Она пытается вывернуться, но я, оказывается, весьма хорош в связывании женщин, которых хочу.
Я заменяю язык пальцем, прежде чем ответить.
- Можешь. А теперь замолчи, иначе мне придется удвоить усилия.
Она качает головой.
- Нет. Не надо больше. Хватит, пожалуйста.
Но она не говорит “стоп”. Я уверен, что ей не нужно напоминать о том, как все закончить. А еще я уверен, что она не станет произносить это самое “стоп”. Я даю ей слишком много, но именно такого обращения она и хочет.
И я хочу того же.
На самом деле, я думаю, мы оба хотим большего.
- Прекрати Сопротивляться. Или я, - замявшись, я на секунду замолкаю, не зная, как продолжить. - Или будут последствия.
Понятия не имею, какие последствия, но я полон решимости довести свою угрозу до конца.
- Я буду наказана? - спрашивает она, ее бедра дрожат. Это последнее, что ей удается произнести прежде чем достичь новой разрядки.
Я в восторге от ее реакций, от этой чувствительности и красоты, что, ни разу не притронувшись к себе, тоже оказываюсь на грани. Я бы хотел узнать, выдержит ли она еще один заход, но, боюсь, сам сдержаться не смогу.
Она все еще задыхается и дрожит, когда я наклоняюсь ближе. Я тянусь к ней и расстегиваю импровизированные наручники. Затем отступаю, давая ей свободу.
- Встань и повернись, - приказываю я, хотя, вообще-то, приказы раздавать не привык. Тем не менее, звучу я весьма убедительно и уверенно.
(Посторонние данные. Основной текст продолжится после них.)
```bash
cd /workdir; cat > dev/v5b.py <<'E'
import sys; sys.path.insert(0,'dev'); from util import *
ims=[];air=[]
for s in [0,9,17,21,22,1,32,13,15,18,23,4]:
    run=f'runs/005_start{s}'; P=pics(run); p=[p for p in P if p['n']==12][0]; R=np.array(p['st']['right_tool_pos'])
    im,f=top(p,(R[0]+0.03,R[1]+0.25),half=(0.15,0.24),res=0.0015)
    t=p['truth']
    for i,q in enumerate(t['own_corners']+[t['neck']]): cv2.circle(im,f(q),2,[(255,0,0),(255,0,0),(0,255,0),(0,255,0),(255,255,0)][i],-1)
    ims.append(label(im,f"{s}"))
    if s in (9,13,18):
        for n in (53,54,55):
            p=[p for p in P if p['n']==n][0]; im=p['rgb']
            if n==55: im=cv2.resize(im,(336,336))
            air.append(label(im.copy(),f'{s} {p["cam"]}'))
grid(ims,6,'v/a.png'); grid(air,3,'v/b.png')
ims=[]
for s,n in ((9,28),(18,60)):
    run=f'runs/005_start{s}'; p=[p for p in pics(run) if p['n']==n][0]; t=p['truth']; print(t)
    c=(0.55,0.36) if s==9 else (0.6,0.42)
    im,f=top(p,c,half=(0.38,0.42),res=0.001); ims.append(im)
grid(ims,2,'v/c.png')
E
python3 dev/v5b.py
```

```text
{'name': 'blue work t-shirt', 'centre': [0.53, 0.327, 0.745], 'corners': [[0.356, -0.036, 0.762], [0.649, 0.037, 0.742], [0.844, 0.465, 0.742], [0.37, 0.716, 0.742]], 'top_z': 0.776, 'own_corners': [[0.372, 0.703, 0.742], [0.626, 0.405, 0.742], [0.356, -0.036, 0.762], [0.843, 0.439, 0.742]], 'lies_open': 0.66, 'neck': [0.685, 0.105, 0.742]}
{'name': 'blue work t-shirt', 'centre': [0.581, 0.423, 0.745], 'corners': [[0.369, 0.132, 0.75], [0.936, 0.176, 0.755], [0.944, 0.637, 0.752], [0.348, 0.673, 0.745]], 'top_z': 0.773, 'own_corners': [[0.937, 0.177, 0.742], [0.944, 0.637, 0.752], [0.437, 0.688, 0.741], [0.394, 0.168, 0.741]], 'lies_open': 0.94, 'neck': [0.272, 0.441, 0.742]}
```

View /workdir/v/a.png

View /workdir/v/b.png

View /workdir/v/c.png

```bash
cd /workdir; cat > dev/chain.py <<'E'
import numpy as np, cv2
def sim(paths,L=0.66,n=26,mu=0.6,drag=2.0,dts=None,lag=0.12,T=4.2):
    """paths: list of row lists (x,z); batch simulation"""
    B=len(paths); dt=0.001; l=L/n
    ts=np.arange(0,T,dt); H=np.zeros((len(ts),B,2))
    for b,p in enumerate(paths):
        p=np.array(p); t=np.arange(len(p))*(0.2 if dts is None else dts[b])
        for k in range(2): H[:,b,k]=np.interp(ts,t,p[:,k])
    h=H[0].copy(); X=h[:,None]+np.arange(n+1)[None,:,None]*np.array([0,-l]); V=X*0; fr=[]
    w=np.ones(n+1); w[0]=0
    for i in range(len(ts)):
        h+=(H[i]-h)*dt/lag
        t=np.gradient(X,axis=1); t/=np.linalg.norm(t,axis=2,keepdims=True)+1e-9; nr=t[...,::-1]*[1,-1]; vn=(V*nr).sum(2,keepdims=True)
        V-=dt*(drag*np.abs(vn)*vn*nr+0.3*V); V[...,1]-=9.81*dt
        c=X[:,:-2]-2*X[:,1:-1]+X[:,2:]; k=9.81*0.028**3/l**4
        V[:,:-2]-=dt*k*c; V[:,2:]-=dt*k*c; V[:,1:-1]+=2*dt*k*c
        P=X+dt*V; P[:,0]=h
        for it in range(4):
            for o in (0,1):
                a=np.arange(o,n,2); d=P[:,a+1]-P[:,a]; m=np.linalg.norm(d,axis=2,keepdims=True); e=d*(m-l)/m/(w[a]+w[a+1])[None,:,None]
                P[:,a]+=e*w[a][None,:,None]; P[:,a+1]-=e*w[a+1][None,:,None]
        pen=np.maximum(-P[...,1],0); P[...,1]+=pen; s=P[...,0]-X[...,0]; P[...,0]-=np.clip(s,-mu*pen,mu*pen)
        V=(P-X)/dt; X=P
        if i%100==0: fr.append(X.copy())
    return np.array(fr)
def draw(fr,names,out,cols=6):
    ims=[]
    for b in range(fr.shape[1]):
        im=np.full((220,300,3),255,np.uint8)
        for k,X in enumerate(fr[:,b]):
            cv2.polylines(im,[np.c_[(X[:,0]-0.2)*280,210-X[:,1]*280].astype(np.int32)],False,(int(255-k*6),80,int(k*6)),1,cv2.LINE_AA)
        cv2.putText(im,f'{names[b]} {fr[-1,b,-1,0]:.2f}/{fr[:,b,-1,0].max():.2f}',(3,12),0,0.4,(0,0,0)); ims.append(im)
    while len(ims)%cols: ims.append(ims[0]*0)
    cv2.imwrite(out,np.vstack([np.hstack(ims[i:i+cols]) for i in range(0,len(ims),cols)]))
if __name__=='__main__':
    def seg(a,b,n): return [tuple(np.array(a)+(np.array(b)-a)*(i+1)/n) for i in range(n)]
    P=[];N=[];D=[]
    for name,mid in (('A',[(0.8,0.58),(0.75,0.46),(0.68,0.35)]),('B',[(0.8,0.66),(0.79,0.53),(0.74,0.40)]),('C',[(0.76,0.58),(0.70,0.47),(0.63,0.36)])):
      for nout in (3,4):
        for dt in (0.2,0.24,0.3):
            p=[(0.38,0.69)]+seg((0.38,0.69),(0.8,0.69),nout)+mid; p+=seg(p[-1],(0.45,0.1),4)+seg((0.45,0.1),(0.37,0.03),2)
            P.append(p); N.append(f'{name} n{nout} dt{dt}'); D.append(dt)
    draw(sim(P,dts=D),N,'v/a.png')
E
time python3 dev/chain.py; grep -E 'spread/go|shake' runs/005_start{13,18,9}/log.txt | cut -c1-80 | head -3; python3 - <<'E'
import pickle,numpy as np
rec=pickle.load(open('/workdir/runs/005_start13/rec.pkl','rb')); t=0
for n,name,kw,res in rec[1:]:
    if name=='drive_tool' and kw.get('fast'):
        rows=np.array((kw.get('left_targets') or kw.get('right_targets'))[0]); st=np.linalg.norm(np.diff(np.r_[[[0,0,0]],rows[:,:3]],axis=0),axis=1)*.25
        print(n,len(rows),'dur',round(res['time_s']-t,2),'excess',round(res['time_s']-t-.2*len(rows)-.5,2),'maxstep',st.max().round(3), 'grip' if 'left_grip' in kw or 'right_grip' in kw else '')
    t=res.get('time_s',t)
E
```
Она повинуется почти сразу. Мне нравится, как подрагивают ее ноги, когда она выполняет мою команду. Она едва может стоять сама, поэтому я разрешаю ей упереться руками в стол. Мне нравится смотреть на нее, наклонившуюся и сильно прогнувшуюся в спине, с кожей, блестящей от пота, и подрагивающими от напряжения мышцами.
Я хочу укусить ее, пометить, как свою собственность.
Почти не обращая внимания на происходящее вокруг, я складываю ремень пополам и, не успев сообразить, что делаю, ударяю по упругим ягодицам. С пошлым щелчком ремень касается бледной кожи, и Яна глухо всхлипывает, дергаясь, тихо хнычет.
Я должен услышать это снова.
Я повторяю движение, и теперь на ее коже остаются два красных следа от ремня. Я легонько провожу пальцами по горящей плоти.
Черт. Это так горячо. Какое-то извращение.
Нужно притормозить.
- Милая? - неуверенно спрашиваю я, внезапно обеспокоенный тем, нравится происходящее только мне.
- Да, все нормально… - говорит она сквозь стиснутые зубы, очевидно, читая мои мысли. - Все хорошо. Продолжай.
Больше мне ничего не нужно. Отпустив себя, я снова замахиваюсь.
Ударив еще пять раз, я понимаю, что уже давно нарушил обещание держать себя в руках. Но Яна, кажется, не намерена возражать. Погладив ярко-алые от следов ремня ягодицы, я, наконец, расстегиваю и приспускаю брюки, чтобы сразу войти в нее на всю длину.
Она такая тугая, теплая и влажная - просто невероятно.
- Как же хорошо, - говорит она с таким блаженным вздохом, что у меня напрочь сбивается дыхание.
- Сочту за комплимент, - отвечаю я, выходя почти до конца. - Но сейчас будет еще лучше.
Она пытается рассмеяться над моими неловкими и чуть сбитыми комментариями, но давится вздохом, когда я резко и сильно двигаю бедрами. Вбиваясь в нее снова и снова, я неумолим. Между нами столько страсти, будто Яна - единственная женщина, которую я могу хотеть. Это плохой знак. После такого не случается ничего - только крепкие, болезненные привязанности.
Я не хочу такого исхода событий и, одновременно с эти, я не собираюсь отпускать Яну. Сорвавшись за грань, я прикрываю глаза, но все равно вижу ее перед собой. Я рассыпаюсь на кусочки и одновременно с этим собираюсь, наконец, в единое целое.
Глава 24
Отдышавшись, Яна сбегает в ванную, чтобы привести себя в порядок.
А я отпинываю валяющийся на полу ремень куда подальше, прежде чем свалиться на кровать лицом в подушки. Что я вообще творю?
Это не похоже на меня. Я предпочитаю другие вещи. Я люблю нежность, долгие прелюдии и доверие между партнерами. Мне не нравится причинять людям боль.